Das hat für die Pferde den Vorteil, dass sie durch die hohen Temperaturen nicht so schnell ins Schwitzen kommen und das Fell deutlich schneller trocknet, sollte es dennoch einmal nass geschwitzt sein. Genau entgegengesetzt verhält es sich hingegen, wenn das Wetter im Herbst wieder kühler wird. Die Pferde reagieren dann darauf mit dem Ausfall des dünnen Sommerfelles und entwickeln nun für die kalte Jahreszeit ein dichtes, langes und perfekt wärmendes Winterfell. Einige Menschen decken ihre Pferde nun über den Winter künstlich ein.

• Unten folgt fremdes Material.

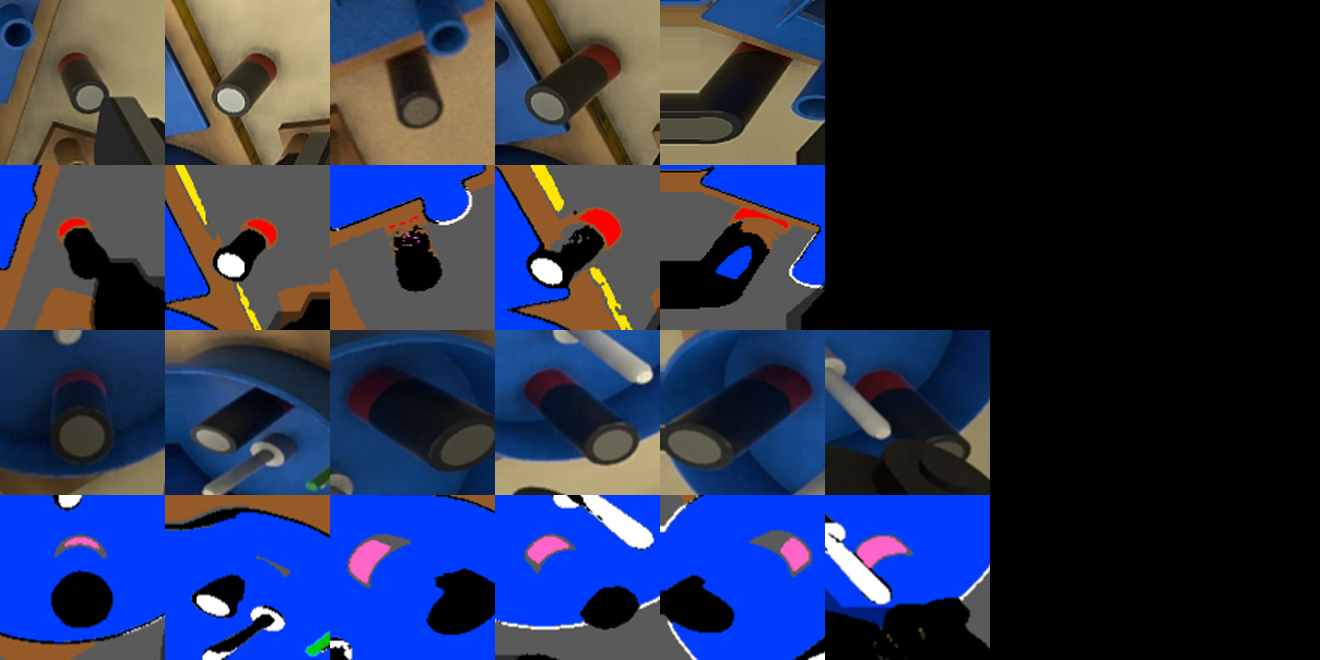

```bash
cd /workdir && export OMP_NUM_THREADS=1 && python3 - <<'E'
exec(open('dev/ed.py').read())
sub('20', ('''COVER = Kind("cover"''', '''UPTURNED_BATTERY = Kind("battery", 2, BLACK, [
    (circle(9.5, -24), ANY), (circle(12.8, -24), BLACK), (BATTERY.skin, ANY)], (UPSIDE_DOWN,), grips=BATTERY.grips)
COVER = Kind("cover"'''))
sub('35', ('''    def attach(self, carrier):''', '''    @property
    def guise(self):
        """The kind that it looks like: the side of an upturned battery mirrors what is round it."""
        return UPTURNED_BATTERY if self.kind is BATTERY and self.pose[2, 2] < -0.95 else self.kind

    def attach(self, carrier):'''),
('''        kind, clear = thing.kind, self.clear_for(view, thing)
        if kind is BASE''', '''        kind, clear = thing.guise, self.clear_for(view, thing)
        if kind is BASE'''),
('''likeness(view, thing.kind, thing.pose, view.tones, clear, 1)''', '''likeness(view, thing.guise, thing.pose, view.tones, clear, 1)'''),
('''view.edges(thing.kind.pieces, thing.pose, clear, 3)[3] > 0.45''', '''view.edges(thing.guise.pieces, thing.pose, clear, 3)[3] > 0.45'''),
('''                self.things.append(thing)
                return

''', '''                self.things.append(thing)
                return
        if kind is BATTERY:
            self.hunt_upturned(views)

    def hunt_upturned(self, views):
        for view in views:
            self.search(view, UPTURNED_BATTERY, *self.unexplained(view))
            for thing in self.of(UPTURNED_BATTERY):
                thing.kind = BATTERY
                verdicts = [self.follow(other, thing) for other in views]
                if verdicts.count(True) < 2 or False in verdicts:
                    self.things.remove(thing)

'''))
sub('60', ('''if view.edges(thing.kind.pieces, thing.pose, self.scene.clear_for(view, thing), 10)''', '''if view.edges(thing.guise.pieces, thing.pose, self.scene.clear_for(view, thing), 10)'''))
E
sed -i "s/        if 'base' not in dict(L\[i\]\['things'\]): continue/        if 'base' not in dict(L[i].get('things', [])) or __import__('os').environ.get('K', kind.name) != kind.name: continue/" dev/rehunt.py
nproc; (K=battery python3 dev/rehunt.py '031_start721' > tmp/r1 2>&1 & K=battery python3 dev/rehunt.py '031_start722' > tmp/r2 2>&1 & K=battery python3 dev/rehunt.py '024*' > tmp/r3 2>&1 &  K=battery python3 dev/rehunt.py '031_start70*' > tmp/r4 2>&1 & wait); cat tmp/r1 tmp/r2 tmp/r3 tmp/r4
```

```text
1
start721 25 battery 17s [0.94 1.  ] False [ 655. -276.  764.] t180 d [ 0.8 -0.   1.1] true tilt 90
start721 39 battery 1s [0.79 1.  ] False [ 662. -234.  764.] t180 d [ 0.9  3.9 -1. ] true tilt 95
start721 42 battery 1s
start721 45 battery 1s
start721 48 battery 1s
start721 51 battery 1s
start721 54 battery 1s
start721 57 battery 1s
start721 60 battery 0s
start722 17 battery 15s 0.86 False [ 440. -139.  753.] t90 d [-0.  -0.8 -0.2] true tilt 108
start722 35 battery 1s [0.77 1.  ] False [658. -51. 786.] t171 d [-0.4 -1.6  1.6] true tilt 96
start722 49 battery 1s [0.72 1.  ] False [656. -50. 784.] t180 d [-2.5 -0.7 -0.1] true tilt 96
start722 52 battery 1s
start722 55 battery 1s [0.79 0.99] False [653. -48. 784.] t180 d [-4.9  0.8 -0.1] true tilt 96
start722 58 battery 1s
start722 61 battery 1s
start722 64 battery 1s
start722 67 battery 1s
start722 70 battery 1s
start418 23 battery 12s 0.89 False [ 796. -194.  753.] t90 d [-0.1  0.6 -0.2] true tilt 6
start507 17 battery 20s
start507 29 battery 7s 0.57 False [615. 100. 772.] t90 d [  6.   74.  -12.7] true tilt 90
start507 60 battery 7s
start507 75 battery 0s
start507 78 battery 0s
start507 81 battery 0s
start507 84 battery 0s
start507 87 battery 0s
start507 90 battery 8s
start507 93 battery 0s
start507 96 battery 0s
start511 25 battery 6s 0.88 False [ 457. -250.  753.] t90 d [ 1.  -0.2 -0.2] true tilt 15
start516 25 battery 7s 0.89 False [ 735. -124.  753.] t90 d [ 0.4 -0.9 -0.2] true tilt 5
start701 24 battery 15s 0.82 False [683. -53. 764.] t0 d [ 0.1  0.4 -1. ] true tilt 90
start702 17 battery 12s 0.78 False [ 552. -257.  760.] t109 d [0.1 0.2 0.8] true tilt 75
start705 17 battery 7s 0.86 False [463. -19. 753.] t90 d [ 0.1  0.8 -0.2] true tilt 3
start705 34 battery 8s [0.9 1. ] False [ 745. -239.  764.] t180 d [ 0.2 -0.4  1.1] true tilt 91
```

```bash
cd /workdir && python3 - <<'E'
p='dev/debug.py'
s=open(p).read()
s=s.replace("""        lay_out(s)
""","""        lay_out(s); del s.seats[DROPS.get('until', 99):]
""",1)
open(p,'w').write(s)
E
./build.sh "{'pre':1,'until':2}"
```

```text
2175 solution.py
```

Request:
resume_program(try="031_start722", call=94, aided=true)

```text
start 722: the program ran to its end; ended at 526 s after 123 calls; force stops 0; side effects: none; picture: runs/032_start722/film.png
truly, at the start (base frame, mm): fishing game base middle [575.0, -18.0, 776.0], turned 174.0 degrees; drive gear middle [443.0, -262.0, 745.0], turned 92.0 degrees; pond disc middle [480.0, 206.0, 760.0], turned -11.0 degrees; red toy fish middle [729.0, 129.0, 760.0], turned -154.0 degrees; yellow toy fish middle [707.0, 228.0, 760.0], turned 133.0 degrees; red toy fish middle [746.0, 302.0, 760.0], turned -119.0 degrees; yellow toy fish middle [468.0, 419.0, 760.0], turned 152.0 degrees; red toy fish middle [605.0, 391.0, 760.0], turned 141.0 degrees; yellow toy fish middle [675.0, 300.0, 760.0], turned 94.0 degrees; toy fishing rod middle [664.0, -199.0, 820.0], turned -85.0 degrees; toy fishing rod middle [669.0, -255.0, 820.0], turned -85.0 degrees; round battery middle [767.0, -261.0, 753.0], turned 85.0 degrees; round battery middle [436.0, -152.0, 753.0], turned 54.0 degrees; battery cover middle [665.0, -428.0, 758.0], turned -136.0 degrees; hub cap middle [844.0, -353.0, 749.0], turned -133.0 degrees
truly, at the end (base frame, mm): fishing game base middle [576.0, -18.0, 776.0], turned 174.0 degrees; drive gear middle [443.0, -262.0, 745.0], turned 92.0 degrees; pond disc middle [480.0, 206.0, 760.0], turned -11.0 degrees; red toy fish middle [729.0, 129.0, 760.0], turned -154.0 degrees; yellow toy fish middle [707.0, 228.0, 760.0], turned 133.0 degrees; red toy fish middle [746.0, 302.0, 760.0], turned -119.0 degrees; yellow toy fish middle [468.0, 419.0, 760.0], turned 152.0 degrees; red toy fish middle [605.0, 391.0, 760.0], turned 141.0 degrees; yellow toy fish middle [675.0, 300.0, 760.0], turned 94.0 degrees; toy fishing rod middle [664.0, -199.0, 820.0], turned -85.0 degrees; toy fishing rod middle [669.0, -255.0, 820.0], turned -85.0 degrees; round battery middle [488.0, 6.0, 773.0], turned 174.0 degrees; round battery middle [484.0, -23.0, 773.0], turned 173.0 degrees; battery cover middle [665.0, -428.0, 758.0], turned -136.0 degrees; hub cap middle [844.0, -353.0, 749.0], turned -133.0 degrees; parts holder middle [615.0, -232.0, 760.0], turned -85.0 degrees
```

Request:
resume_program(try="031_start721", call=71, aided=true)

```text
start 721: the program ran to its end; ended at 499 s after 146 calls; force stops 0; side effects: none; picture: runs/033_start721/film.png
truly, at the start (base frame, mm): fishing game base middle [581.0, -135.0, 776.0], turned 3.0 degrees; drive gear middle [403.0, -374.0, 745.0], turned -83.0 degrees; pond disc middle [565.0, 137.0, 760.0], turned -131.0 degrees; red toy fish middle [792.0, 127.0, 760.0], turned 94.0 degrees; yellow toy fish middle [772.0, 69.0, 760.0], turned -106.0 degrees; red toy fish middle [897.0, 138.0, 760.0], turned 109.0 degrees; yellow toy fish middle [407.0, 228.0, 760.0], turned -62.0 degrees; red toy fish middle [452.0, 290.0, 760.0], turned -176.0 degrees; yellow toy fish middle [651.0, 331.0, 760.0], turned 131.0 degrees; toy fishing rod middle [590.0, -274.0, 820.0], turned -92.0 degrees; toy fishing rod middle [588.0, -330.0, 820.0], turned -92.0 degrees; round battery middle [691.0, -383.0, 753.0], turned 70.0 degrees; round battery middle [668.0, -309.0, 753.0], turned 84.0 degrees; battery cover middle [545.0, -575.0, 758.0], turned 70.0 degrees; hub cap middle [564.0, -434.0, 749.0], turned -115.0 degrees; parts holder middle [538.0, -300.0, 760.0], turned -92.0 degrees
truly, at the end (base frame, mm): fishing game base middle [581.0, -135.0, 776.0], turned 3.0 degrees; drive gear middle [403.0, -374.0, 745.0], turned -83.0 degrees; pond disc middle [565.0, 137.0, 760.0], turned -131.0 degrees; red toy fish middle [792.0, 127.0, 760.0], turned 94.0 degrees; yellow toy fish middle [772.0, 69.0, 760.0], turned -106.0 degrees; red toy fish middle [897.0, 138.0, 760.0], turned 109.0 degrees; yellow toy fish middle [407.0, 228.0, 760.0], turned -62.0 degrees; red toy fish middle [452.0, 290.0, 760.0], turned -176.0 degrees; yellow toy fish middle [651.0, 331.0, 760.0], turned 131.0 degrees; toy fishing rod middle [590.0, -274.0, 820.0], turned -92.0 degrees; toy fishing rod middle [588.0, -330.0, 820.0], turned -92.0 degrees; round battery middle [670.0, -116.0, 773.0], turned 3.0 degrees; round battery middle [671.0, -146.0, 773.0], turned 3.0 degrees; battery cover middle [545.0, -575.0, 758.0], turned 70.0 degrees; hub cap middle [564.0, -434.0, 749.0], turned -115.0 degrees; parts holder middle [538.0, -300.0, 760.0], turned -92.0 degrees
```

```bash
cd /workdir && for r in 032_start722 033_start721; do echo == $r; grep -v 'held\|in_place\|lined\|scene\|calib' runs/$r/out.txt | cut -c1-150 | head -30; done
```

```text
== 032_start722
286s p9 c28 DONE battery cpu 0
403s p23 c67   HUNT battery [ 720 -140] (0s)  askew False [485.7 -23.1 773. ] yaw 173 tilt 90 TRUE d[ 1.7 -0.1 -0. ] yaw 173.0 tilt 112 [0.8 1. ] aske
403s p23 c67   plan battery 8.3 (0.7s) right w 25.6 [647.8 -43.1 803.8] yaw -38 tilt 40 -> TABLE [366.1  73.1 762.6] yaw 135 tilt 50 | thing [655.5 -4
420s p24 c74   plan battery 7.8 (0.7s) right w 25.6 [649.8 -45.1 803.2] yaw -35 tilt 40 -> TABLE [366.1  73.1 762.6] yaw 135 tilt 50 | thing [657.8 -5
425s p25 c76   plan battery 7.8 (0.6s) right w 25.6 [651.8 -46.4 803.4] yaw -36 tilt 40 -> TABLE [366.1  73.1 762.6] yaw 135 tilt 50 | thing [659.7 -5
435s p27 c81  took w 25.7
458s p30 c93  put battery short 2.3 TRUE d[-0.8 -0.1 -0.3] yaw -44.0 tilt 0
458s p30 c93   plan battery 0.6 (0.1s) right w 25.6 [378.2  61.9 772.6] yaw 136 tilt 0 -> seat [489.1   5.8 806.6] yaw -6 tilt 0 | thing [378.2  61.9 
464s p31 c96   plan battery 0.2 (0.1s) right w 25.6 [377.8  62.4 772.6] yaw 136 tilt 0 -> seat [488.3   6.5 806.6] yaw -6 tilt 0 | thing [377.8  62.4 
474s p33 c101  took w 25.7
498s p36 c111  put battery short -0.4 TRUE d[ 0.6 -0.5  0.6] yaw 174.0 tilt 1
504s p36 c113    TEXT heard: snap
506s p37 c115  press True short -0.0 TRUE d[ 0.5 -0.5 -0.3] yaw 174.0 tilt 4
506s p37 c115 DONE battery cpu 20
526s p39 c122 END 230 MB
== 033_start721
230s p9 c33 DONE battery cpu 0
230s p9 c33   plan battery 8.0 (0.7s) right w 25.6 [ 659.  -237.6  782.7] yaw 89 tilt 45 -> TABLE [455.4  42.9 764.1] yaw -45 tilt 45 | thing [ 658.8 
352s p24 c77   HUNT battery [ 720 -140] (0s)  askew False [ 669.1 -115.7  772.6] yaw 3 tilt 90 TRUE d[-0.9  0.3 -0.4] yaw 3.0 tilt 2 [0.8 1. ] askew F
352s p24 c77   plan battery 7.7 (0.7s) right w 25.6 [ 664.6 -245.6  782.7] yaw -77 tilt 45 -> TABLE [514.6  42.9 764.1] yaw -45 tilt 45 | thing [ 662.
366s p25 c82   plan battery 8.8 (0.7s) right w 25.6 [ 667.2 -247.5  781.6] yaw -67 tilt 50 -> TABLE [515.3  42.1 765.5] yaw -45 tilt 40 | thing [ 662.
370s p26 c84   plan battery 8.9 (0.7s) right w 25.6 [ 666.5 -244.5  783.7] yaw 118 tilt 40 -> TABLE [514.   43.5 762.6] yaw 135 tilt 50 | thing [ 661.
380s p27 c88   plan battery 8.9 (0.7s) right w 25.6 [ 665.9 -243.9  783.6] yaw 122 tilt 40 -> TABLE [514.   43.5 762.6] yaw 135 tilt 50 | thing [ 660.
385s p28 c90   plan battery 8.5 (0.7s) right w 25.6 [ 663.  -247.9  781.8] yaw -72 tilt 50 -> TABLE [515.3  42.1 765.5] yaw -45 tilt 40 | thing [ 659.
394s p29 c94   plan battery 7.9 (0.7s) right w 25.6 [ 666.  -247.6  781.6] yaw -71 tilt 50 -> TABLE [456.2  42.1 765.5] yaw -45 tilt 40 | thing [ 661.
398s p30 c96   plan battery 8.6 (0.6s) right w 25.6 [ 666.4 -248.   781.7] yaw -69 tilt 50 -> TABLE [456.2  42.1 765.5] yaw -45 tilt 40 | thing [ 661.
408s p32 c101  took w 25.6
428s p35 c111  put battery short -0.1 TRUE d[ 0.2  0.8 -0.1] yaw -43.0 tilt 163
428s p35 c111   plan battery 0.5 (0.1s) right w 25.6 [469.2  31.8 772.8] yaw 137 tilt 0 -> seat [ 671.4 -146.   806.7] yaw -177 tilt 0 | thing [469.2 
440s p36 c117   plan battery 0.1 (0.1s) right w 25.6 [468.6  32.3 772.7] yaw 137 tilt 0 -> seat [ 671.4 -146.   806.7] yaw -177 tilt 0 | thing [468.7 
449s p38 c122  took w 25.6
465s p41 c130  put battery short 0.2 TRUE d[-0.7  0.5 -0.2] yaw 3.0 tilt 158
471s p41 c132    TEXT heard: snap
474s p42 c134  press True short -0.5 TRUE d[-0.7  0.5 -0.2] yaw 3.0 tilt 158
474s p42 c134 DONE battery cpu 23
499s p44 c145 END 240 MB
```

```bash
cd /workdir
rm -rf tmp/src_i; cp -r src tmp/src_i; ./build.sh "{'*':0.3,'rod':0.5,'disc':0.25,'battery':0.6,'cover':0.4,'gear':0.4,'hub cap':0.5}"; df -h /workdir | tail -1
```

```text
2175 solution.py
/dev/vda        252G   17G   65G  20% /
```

Das hat den Vorteil, dass die Tiere bei rechtzeitigem Beginn durch die Deckenwärme kaum eigenes Winterfell entwickeln. Sie können so während der kalten Monate intensiver trainiert werden, ohne dass die Reiter durch starkes Schwitzen ihrer Tiere beeinträchtigt werden. Es handelt sich aber dennoch um einen Eingriff in die Natur des Pferdes, der eigene Rhythmus wird beeinflusst. Die Gefahr, dass die Pferde sich erkälten besteht auch, wenn die Pferde zum Reiten abgedeckt werden, ohne dass sie vorher durch Bewegung ausreichend aufgewärmt wurden. In diesem Moment sind sie ohne ihr schützendes Winterfell der Winterkälte schutzlos ausgeliefert.

Pferde im Winterhalbjahr einzudecken, um das Wachstum des Winterfelles möglichst gering zu halten kann durchaus praktisch sein wenn es mit der nötigen Sorgfalt betrieben wird. Es sollte dabei aber nicht außer Acht gelassen werden, dass es sich immer auch um einen Eingriff in die Natur der Tiere handelt.

Die Natur hat den Wechsel zwischen Sommer- und Winterfell für die Pferde eingerichtet, weil sie dies zum Überleben brauchen. Durch das Eindecken wird diesem natürlichen Ablauf entgegen gewirkt.